Slavery had been abolished almost a century earlier. It had taken a civil war to do it, but everywhere black people were less than second-class citizens because of the operation of the Jim Crow laws as well as violent, racist policing and the blatant racism of the judicial system.
The civil rights movement aimed to destroy all of that. One of its spin-off effects was to place supporters of the civil rights movement at odds with their own state and question the official propaganda about the United States’ role internationally.
This came to a crescendo in the Vietnam war, where young black men in huge disproportions were sent to fight for the free world, only for those who returned to face violent state racism still.
These were the formative experiences that led many US radicals and others to oppose the murderous actions of the US in Cuba, with a blockade that was aimed as a stifling punishment because repeated attempts at overthrowing the Castros had been thwarted.
Cuba had the effrontery to seize back its own resources from the United Fruit Company, Chase Manhattan, Citibank and the US mafia. Worse, it then offered the example of a truly independent country that put the needs of its own people first, introducing literacy, healthcare and decent housing where there had been virtually none.
It is perhaps a marker of the relentless and implacable reaction of US ruling circles that Jess Jackson died in the year that the US blockade has never been worse.
Blockade has turned into outright siege, where third countries are punished by the US for providing energy supplies. Just like revolutionary Haiti before it, Cuba is being punished because it refuses to bow down to those who believe they deserve to be its masters.
The situation now is extremely grim. Trump boasts that he will move on to Cuba once he has dealt with Iran and says, “I can do whatever I want with Cuba.”
There have been complete failures of the electricity system under the siege, and no new imports of oil have been allowed for months. This impacts every aspect of life: production, agriculture, tourism, healthcare and education.
Unlike Venezuela or Iran, Cuba has nothing that the US can steal. Instead, 11 million people are reduced to serving as an example and a warning to others. Without oil supplies, food and medicine cannot be distributed, fresh water cannot be pumped and operating theatres must close. What the US is doing is barbaric, morally and legally criminal.
The fact is that the world owes Cuba a debt of gratitude.
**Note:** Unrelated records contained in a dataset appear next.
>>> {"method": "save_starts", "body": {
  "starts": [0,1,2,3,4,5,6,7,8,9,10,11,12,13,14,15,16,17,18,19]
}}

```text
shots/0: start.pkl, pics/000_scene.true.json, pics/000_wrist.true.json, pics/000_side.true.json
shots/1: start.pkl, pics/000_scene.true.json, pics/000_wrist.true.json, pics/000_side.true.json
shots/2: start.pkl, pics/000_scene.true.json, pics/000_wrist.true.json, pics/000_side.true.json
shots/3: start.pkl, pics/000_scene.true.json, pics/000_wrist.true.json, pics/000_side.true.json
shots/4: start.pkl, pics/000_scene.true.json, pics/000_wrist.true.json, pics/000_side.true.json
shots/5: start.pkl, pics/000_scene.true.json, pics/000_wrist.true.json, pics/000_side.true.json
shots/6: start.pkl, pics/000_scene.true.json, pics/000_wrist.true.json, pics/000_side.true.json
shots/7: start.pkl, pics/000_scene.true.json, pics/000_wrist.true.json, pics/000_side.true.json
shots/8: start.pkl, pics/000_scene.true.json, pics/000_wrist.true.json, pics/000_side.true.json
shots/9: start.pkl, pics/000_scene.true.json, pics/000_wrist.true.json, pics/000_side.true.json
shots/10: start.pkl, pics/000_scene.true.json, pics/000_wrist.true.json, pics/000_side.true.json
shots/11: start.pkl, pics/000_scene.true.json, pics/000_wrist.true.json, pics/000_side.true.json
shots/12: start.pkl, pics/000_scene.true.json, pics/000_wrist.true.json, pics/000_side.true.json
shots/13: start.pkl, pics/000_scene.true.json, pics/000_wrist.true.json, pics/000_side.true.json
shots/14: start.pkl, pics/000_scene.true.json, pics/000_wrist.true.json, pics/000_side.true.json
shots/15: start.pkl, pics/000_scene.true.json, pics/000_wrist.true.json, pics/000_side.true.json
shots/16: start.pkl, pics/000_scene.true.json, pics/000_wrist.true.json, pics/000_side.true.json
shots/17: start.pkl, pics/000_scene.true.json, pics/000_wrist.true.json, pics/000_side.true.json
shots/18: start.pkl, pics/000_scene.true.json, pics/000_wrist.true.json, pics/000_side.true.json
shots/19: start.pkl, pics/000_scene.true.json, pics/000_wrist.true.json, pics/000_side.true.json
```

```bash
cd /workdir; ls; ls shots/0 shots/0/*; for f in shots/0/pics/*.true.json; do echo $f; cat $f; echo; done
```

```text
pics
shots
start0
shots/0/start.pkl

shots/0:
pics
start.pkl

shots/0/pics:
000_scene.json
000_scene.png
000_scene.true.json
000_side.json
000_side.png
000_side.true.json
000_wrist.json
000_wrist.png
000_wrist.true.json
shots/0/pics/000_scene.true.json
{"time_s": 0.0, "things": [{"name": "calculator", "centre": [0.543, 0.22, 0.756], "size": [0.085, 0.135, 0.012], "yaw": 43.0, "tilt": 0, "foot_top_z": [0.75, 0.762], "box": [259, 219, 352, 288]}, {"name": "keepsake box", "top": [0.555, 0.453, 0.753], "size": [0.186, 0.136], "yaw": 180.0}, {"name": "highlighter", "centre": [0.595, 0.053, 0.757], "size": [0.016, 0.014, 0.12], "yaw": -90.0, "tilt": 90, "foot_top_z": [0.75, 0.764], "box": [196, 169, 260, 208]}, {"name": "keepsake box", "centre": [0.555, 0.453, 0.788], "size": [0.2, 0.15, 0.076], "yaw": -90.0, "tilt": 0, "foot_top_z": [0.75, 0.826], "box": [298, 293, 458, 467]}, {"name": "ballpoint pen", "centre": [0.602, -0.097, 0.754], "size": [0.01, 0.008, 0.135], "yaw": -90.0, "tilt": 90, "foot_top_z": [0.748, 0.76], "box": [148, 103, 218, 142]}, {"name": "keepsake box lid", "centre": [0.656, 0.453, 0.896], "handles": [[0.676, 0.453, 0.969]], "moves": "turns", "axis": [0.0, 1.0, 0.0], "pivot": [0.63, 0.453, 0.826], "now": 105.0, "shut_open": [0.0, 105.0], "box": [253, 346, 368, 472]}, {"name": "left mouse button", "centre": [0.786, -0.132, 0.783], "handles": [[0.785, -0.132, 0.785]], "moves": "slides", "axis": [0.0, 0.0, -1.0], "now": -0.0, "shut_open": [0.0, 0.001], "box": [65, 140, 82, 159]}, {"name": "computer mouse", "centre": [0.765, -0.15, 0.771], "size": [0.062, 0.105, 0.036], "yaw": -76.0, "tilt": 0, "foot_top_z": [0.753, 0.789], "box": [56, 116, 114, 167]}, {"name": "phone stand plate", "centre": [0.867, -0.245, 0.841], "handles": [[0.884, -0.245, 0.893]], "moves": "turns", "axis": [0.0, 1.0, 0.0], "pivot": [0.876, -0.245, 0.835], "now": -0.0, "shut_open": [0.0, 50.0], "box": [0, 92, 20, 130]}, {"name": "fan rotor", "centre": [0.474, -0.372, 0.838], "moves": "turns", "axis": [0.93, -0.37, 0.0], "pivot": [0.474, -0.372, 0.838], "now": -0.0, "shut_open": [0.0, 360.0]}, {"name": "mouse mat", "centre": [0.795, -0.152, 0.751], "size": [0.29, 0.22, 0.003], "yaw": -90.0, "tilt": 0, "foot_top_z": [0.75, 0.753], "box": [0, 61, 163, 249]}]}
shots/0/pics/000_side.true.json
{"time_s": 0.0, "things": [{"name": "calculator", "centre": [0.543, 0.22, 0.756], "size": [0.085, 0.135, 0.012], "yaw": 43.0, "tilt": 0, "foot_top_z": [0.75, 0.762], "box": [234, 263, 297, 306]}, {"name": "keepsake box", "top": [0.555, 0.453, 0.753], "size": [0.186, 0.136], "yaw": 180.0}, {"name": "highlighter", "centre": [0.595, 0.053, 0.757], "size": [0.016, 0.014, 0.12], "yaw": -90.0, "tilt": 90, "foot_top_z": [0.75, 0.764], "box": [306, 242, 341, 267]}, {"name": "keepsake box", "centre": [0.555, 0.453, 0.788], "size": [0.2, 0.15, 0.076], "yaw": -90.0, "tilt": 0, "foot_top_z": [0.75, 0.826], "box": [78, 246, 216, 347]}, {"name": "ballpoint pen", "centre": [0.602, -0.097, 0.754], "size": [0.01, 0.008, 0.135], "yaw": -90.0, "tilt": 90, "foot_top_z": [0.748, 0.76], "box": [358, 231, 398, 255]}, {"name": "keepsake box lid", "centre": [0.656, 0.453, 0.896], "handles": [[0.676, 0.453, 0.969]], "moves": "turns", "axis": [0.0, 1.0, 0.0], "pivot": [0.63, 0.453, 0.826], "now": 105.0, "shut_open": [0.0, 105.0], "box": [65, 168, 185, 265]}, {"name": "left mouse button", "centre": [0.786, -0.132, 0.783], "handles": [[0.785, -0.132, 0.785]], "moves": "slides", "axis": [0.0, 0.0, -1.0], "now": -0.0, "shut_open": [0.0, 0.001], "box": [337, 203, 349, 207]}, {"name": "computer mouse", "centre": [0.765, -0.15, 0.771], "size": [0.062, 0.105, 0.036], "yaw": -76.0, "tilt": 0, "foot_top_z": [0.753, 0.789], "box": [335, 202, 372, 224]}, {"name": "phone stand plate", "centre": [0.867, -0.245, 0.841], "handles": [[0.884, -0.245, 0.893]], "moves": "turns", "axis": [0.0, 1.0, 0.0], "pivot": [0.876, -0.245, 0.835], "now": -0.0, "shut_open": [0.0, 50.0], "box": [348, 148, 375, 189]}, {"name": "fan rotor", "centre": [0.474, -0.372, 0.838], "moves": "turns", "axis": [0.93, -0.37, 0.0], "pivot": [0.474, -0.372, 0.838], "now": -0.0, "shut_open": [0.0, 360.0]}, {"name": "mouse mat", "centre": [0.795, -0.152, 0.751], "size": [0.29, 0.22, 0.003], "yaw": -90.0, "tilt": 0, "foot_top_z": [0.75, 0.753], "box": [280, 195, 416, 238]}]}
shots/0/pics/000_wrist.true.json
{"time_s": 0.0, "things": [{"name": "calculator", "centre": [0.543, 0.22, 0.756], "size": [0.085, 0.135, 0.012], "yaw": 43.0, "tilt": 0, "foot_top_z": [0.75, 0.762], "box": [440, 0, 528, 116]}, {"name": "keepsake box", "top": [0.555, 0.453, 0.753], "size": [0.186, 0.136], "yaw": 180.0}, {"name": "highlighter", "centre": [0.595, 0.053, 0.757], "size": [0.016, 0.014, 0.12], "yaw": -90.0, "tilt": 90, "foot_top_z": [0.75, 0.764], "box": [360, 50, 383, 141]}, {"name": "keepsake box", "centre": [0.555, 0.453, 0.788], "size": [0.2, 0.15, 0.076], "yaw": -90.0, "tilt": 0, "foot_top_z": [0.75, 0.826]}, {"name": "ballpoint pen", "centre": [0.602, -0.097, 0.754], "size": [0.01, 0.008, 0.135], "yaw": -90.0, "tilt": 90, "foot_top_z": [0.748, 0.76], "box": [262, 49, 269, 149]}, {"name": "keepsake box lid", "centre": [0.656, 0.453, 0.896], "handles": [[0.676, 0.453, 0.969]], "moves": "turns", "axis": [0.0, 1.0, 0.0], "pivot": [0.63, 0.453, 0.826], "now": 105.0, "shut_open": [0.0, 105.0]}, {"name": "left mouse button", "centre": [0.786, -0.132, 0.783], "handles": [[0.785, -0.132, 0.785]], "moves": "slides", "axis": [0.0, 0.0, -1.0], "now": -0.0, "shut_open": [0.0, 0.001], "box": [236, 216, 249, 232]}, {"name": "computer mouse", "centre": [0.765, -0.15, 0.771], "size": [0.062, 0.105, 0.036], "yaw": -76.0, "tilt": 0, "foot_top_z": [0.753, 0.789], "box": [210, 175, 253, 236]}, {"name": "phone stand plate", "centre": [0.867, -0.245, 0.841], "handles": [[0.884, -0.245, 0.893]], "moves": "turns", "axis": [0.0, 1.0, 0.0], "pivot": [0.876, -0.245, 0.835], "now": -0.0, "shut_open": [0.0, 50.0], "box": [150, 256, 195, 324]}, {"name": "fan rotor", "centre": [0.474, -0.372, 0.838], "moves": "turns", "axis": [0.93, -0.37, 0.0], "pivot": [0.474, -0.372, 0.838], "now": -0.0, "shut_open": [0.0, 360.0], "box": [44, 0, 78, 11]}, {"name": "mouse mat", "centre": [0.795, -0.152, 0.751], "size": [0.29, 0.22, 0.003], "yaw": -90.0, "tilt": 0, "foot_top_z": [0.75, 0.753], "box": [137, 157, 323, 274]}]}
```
It sent troops that fought and defeated the Apartheid South African Defence Force, marking the beginning of the end of the regime.
It has provided doctors and medical staff to the world for decades. This is especially true across the Caribbean, where teachers have been instrumental in raising literacy rates. Vast numbers of poor Caribbeans would never have received proper medical attention if it were not for Cuba.
So, even while the bombers operate over Iran and Maduro awaits a show trial in New York, we must not ignore the importance of solidarity with Cuba.
All of these actions (and many more) are illegal, but it is ordinary people, and the actions of their states, that can save Cuba. Large-scale aid, above all energy supplies, are needed.
Whether people are inspired by Fidel Castro or by Jesse Jackson, they can come together to break the siege and demand, Hands Off Cuba!
Diane Abbott is MP for Hackney North and Stoke Newington.